Status: i'm no longer going to be updating mibba. you can find me on ff.net at 'deanambooty' if you would like to continue reading any updates. thank you.

Paradise City

feat. Dean Ambrose
tc: Guns 'N Roses

Nothing would have prepared me for that phone call. It wouldn’t have mattered if I was sixteen, twenty-three, or sixty-five. I would have never been ready for it.

Thursdays were my favorite nights to work. It was “Regulars Night”, where the entire roster of regulars came in and had drinks together and sang karaoke. The atmosphere was always great; a tiny little bar, wedged in between a bowling alley and an Applebees, and filled to the brim with Hank Williams singin’ rednecks. They didn’t tip for shit, but they were always nice, and they loved me.

February 20, 2014.

I remember that night for two reasons; first because Stephen, our bartender, sang She’s A Brick House by The Commodores, and everyone loved it. He even started taking his shirt off, but stopped because he’s a very hairy man, and the crowd began to ‘boo’ him.

And second because Officer Peter McHannon called me and told me that my parents were dead. When he first told me, I could barely hear him over the music, and thought that I wasn’t hearing him correctly. I asked him to repeat himself twice.

Both times he said the same thing.

“I’m sorry, Ms. Jordan, there’s been an accident.”

Suddenly the room fell quiet. Time stopped. I could hear my heart pounding in my ears. My stomach felt like it had dropped to the floor and there was a knot in my throat the size of a cinder block.

When I say that nothing would have prepared me for that, I do mean it.

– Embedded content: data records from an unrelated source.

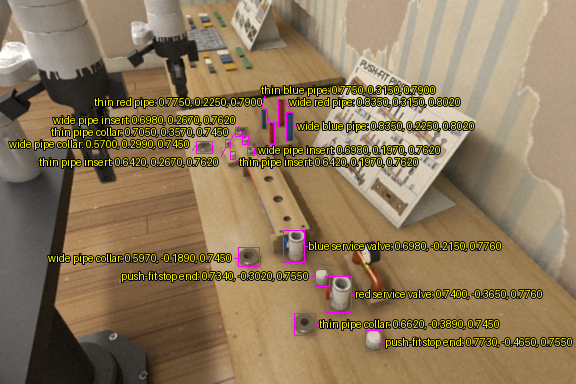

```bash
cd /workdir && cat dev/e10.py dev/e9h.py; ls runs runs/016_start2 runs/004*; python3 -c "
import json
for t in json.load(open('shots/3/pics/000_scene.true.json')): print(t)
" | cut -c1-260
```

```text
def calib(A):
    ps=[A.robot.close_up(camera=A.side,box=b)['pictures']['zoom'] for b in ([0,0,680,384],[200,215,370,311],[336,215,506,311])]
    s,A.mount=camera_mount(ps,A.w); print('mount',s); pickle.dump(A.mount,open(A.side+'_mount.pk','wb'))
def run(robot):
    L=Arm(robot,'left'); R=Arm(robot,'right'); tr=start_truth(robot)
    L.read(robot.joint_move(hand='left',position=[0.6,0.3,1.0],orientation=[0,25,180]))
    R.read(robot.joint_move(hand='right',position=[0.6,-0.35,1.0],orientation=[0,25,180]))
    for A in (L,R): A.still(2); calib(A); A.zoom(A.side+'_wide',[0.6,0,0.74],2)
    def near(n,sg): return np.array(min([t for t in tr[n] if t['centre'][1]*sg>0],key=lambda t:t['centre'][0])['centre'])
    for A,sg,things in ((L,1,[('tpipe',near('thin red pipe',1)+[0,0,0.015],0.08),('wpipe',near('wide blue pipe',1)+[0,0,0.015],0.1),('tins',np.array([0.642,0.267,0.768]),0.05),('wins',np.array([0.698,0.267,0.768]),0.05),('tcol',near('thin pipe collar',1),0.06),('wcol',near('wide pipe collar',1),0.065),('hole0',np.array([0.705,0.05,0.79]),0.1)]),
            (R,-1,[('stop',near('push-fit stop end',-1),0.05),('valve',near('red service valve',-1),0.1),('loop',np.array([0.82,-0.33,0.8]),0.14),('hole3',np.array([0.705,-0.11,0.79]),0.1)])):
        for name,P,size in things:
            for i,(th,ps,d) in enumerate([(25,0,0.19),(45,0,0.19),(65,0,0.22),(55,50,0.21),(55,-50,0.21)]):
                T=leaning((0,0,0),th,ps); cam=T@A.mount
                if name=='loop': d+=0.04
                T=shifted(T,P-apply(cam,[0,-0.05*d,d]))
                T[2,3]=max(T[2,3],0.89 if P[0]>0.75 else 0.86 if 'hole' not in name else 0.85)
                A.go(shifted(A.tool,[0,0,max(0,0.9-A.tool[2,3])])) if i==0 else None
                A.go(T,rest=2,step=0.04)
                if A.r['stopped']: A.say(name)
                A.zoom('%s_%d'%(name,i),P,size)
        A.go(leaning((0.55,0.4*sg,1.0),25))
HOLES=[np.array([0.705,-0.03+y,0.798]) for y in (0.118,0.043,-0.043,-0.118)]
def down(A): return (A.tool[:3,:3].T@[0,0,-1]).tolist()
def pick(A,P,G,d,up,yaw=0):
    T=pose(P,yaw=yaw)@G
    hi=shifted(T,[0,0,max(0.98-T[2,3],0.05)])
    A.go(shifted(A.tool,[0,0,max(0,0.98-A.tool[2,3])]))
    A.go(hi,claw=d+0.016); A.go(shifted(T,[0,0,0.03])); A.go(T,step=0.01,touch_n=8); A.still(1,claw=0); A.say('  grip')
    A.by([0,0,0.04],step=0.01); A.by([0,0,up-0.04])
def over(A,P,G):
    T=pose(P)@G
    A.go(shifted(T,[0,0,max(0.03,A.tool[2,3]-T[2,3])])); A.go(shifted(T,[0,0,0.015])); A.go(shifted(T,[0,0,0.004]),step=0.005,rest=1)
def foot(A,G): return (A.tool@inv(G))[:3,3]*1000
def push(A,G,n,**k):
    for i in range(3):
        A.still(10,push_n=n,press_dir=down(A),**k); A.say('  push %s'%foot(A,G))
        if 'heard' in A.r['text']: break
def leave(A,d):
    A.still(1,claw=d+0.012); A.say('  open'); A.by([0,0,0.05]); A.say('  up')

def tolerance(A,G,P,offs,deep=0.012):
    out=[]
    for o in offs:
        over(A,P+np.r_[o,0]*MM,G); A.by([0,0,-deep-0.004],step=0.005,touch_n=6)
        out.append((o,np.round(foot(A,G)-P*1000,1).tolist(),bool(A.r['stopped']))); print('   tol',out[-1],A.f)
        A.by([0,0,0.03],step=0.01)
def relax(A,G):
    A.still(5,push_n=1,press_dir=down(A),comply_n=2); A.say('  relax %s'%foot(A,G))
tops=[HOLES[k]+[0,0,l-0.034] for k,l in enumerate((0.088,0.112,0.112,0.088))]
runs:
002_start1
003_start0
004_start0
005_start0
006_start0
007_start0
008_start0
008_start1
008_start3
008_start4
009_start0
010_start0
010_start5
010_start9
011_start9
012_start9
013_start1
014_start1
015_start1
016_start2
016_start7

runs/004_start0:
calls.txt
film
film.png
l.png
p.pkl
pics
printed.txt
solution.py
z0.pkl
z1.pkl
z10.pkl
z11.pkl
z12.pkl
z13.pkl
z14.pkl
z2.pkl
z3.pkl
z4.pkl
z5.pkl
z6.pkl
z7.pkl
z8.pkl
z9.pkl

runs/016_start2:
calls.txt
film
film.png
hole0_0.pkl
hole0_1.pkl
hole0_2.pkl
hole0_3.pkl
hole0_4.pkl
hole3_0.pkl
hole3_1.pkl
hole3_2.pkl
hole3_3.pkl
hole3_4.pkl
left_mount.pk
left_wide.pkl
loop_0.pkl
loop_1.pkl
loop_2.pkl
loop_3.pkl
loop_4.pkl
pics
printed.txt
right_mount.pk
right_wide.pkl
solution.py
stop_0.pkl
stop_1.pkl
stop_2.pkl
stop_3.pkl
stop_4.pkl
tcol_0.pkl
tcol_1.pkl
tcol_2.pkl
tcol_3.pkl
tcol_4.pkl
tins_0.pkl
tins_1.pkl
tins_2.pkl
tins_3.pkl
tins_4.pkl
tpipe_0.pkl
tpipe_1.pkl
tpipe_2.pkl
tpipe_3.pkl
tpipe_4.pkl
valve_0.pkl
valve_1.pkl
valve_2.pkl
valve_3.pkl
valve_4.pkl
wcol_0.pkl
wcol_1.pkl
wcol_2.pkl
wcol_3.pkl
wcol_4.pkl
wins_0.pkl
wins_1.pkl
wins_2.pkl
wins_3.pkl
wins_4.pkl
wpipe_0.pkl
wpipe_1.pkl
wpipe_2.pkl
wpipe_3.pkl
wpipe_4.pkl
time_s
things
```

It felt like a joke at first, and I even laughed and said, “Come on now, my parents aren’t dead”. The drive to the hospital felt like hours, when it was only fifteen minutes away, and I was going twenty-seven m.p.h over the limit. I kept thinking to myself, this isn’t real. It couldn’t have been. These things only happen to people you just happen to read about in news articles that pop up on your Facebook Newsfeed. You feel sorry for them, and you pray, and move on. This doesn’t happen to people in your town, or your friends, and it certainly isn’t supposed to happen to you.

But it does.

And it feels like drinking gasoline and swallowing a match.

Nothing could have prepared me for that.